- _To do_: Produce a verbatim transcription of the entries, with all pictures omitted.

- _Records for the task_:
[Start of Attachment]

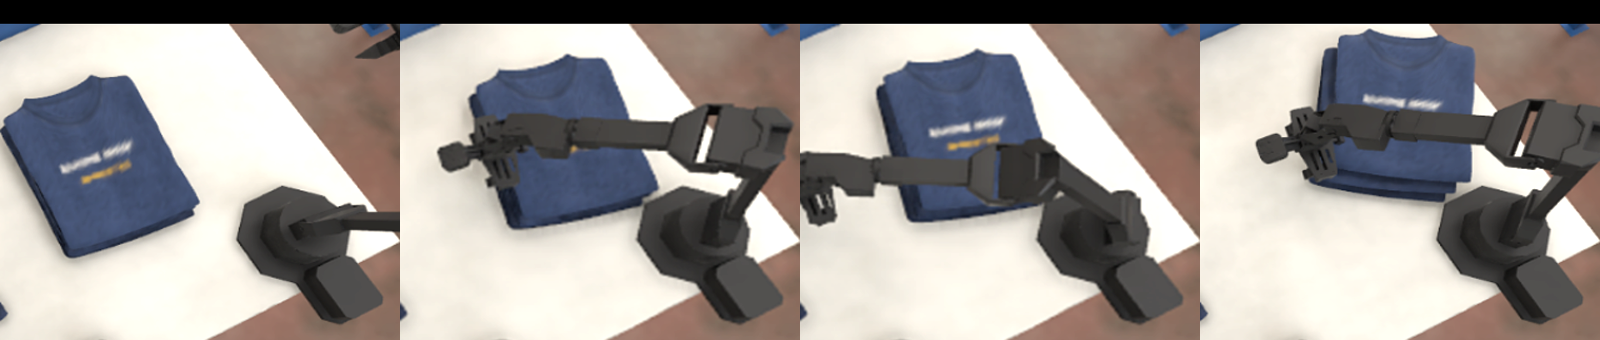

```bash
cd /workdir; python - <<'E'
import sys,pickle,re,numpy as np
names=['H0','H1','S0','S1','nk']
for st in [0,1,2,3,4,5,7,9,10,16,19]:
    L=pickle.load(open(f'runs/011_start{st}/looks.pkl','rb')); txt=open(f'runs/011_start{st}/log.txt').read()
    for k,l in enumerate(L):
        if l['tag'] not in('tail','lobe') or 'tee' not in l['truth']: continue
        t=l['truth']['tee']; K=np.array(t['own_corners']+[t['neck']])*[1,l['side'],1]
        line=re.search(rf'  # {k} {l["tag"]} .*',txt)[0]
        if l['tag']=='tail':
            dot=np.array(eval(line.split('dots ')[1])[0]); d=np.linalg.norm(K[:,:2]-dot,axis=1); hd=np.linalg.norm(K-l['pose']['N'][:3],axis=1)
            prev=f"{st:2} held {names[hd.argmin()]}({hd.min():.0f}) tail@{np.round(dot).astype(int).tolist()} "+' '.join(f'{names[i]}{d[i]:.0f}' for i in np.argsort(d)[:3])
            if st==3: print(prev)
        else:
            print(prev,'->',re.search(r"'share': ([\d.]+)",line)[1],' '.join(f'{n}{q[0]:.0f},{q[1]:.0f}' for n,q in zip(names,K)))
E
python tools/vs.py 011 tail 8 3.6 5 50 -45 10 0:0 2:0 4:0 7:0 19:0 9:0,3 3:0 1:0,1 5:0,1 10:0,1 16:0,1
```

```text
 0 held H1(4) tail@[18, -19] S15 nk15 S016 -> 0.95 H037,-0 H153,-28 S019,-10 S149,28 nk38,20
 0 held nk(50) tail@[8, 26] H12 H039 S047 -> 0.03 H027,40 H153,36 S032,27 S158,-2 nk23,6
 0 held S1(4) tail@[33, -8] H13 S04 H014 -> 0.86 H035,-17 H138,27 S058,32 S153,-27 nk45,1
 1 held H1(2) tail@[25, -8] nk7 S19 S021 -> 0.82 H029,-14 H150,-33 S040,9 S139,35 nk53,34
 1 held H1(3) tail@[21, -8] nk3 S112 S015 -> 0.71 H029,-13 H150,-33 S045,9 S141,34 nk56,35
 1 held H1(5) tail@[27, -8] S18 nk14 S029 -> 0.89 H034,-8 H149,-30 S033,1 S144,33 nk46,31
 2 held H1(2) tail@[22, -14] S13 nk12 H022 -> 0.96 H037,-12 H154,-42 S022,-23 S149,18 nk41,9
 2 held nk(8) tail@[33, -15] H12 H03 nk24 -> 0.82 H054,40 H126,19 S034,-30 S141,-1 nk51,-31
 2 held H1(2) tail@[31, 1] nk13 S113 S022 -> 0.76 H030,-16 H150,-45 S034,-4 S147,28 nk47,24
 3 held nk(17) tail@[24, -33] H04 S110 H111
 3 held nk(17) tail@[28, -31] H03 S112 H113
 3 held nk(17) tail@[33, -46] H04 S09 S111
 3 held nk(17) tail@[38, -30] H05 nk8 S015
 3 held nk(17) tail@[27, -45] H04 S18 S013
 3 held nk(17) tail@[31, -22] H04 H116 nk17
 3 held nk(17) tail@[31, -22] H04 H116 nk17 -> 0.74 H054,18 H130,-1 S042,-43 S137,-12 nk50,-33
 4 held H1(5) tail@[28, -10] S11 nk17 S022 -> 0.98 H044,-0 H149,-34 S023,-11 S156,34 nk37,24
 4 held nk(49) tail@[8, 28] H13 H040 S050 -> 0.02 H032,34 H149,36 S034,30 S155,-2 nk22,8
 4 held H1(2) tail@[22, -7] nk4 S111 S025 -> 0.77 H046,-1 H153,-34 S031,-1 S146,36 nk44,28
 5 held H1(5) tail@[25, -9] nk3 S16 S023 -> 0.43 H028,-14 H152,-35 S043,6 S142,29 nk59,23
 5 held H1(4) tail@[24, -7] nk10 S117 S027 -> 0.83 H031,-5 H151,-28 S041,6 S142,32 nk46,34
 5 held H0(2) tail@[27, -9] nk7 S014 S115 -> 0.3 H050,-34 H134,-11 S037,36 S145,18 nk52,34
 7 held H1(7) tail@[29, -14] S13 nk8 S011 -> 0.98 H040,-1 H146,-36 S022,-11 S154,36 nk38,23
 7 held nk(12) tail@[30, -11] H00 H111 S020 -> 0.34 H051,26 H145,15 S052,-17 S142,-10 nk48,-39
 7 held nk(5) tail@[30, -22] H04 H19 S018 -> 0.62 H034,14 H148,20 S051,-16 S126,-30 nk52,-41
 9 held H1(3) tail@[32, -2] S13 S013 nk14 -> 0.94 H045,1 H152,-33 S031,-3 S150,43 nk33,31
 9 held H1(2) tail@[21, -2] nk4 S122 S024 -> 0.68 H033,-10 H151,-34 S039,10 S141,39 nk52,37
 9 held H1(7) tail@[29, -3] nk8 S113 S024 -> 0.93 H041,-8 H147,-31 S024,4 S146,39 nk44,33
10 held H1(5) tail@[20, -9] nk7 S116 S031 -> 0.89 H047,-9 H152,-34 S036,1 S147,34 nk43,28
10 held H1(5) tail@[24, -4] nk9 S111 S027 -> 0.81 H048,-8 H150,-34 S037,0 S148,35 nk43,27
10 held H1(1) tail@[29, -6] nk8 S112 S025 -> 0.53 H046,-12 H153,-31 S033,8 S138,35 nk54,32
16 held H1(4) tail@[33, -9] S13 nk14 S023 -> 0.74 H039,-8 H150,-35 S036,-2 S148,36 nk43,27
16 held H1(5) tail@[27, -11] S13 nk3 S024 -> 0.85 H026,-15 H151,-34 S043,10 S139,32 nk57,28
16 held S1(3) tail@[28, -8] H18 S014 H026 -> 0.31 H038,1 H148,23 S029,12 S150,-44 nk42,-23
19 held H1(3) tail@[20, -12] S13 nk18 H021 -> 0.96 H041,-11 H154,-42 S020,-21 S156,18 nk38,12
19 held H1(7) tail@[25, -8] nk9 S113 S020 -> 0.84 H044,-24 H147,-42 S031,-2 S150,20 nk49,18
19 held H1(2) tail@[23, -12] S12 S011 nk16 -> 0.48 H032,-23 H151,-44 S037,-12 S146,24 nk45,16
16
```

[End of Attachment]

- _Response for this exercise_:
```bash
cd /workdir; python - <<'E'
import sys,pickle,re,numpy as np
names=['H0','H1','S0','S1','nk']
for st in [0,1,2,3,4,5,7,9,10,16,19]:
    L=pickle.load(open(f'runs/011_start{st}/looks.pkl','rb')); txt=open(f'runs/011_start{st}/log.txt').read()
    for k,l in enumerate(L):
        if l['tag'] not in('tail','lobe') or 'tee' not in l['truth']: continue
        t=l['truth']['tee']; K=np.array(t['own_corners']+[t['neck']])*[1,l['side'],1]
        line=re.search(rf'  # {k} {l["tag"]} .*',txt)[0]
        if l['tag']=='tail':
            dot=np.array(eval(line.split('dots ')[1])[0]); d=np.linalg.norm(K[:,:2]-dot,axis=1); hd=np.linalg.norm(K-l['pose']['N'][:3],axis=1)
            prev=f"{st:2} held {names[hd.argmin()]}({hd.min():.0f}) tail@{np.round(dot).astype(int).tolist()} "+' '.join(f'{names[i]}{d[i]:.0f}' for i in np.argsort(d)[:3])
            if st==3: print(prev)
        else:
            print(prev,'->',re.search(r"'share': ([\d.]+)",line)[1],' '.join(f'{n}{q[0]:.0f},{q[1]:.0f}' for n,q in zip(names,K)))
E
python tools/vs.py 011 tail 8 3.6 5 50 -45 10 0:0 2:0 4:0 7:0 19:0 9:0,3 3:0 1:0,1 5:0,1 10:0,1 16:0,1
```

```text
 0 held H1(4) tail@[18, -19] S15 nk15 S016 -> 0.95 H037,-0 H153,-28 S019,-10 S149,28 nk38,20
 0 held nk(50) tail@[8, 26] H12 H039 S047 -> 0.03 H027,40 H153,36 S032,27 S158,-2 nk23,6
 0 held S1(4) tail@[33, -8] H13 S04 H014 -> 0.86 H035,-17 H138,27 S058,32 S153,-27 nk45,1
 1 held H1(2) tail@[25, -8] nk7 S19 S021 -> 0.82 H029,-14 H150,-33 S040,9 S139,35 nk53,34
 1 held H1(3) tail@[21, -8] nk3 S112 S015 -> 0.71 H029,-13 H150,-33 S045,9 S141,34 nk56,35
 1 held H1(5) tail@[27, -8] S18 nk14 S029 -> 0.89 H034,-8 H149,-30 S033,1 S144,33 nk46,31
 2 held H1(2) tail@[22, -14] S13 nk12 H022 -> 0.96 H037,-12 H154,-42 S022,-23 S149,18 nk41,9
 2 held nk(8) tail@[33, -15] H12 H03 nk24 -> 0.82 H054,40 H126,19 S034,-30 S141,-1 nk51,-31
 2 held H1(2) tail@[31, 1] nk13 S113 S022 -> 0.76 H030,-16 H150,-45 S034,-4 S147,28 nk47,24
 3 held nk(17) tail@[24, -33] H04 S110 H111
 3 held nk(17) tail@[28, -31] H03 S112 H113
 3 held nk(17) tail@[33, -46] H04 S09 S111
 3 held nk(17) tail@[38, -30] H05 nk8 S015
 3 held nk(17) tail@[27, -45] H04 S18 S013
 3 held nk(17) tail@[31, -22] H04 H116 nk17
 3 held nk(17) tail@[31, -22] H04 H116 nk17 -> 0.74 H054,18 H130,-1 S042,-43 S137,-12 nk50,-33
 4 held H1(5) tail@[28, -10] S11 nk17 S022 -> 0.98 H044,-0 H149,-34 S023,-11 S156,34 nk37,24
 4 held nk(49) tail@[8, 28] H13 H040 S050 -> 0.02 H032,34 H149,36 S034,30 S155,-2 nk22,8
 4 held H1(2) tail@[22, -7] nk4 S111 S025 -> 0.77 H046,-1 H153,-34 S031,-1 S146,36 nk44,28
 5 held H1(5) tail@[25, -9] nk3 S16 S023 -> 0.43 H028,-14 H152,-35 S043,6 S142,29 nk59,23
 5 held H1(4) tail@[24, -7] nk10 S117 S027 -> 0.83 H031,-5 H151,-28 S041,6 S142,32 nk46,34
 5 held H0(2) tail@[27, -9] nk7 S014 S115 -> 0.3 H050,-34 H134,-11 S037,36 S145,18 nk52,34
 7 held H1(7) tail@[29, -14] S13 nk8 S011 -> 0.98 H040,-1 H146,-36 S022,-11 S154,36 nk38,23
 7 held nk(12) tail@[30, -11] H00 H111 S020 -> 0.34 H051,26 H145,15 S052,-17 S142,-10 nk48,-39
 7 held nk(5) tail@[30, -22] H04 H19 S018 -> 0.62 H034,14 H148,20 S051,-16 S126,-30 nk52,-41
 9 held H1(3) tail@[32, -2] S13 S013 nk14 -> 0.94 H045,1 H152,-33 S031,-3 S150,43 nk33,31
 9 held H1(2) tail@[21, -2] nk4 S122 S024 -> 0.68 H033,-10 H151,-34 S039,10 S141,39 nk52,37
 9 held H1(7) tail@[29, -3] nk8 S113 S024 -> 0.93 H041,-8 H147,-31 S024,4 S146,39 nk44,33
10 held H1(5) tail@[20, -9] nk7 S116 S031 -> 0.89 H047,-9 H152,-34 S036,1 S147,34 nk43,28
10 held H1(5) tail@[24, -4] nk9 S111 S027 -> 0.81 H048,-8 H150,-34 S037,0 S148,35 nk43,27
10 held H1(1) tail@[29, -6] nk8 S112 S025 -> 0.53 H046,-12 H153,-31 S033,8 S138,35 nk54,32
16 held H1(4) tail@[33, -9] S13 nk14 S023 -> 0.74 H039,-8 H150,-35 S036,-2 S148,36 nk43,27
16 held H1(5) tail@[27, -11] S13 nk3 S024 -> 0.85 H026,-15 H151,-34 S043,10 S139,32 nk57,28
16 held S1(3) tail@[28, -8] H18 S014 H026 -> 0.31 H038,1 H148,23 S029,12 S150,-44 nk42,-23
19 held H1(3) tail@[20, -12] S13 nk18 H021 -> 0.96 H041,-11 H154,-42 S020,-21 S156,18 nk38,12
19 held H1(7) tail@[25, -8] nk9 S113 S020 -> 0.84 H044,-24 H147,-42 S031,-2 S150,20 nk49,18
19 held H1(2) tail@[23, -12] S12 S011 nk16 -> 0.48 H032,-23 H151,-44 S037,-12 S146,24 nk45,16
16
```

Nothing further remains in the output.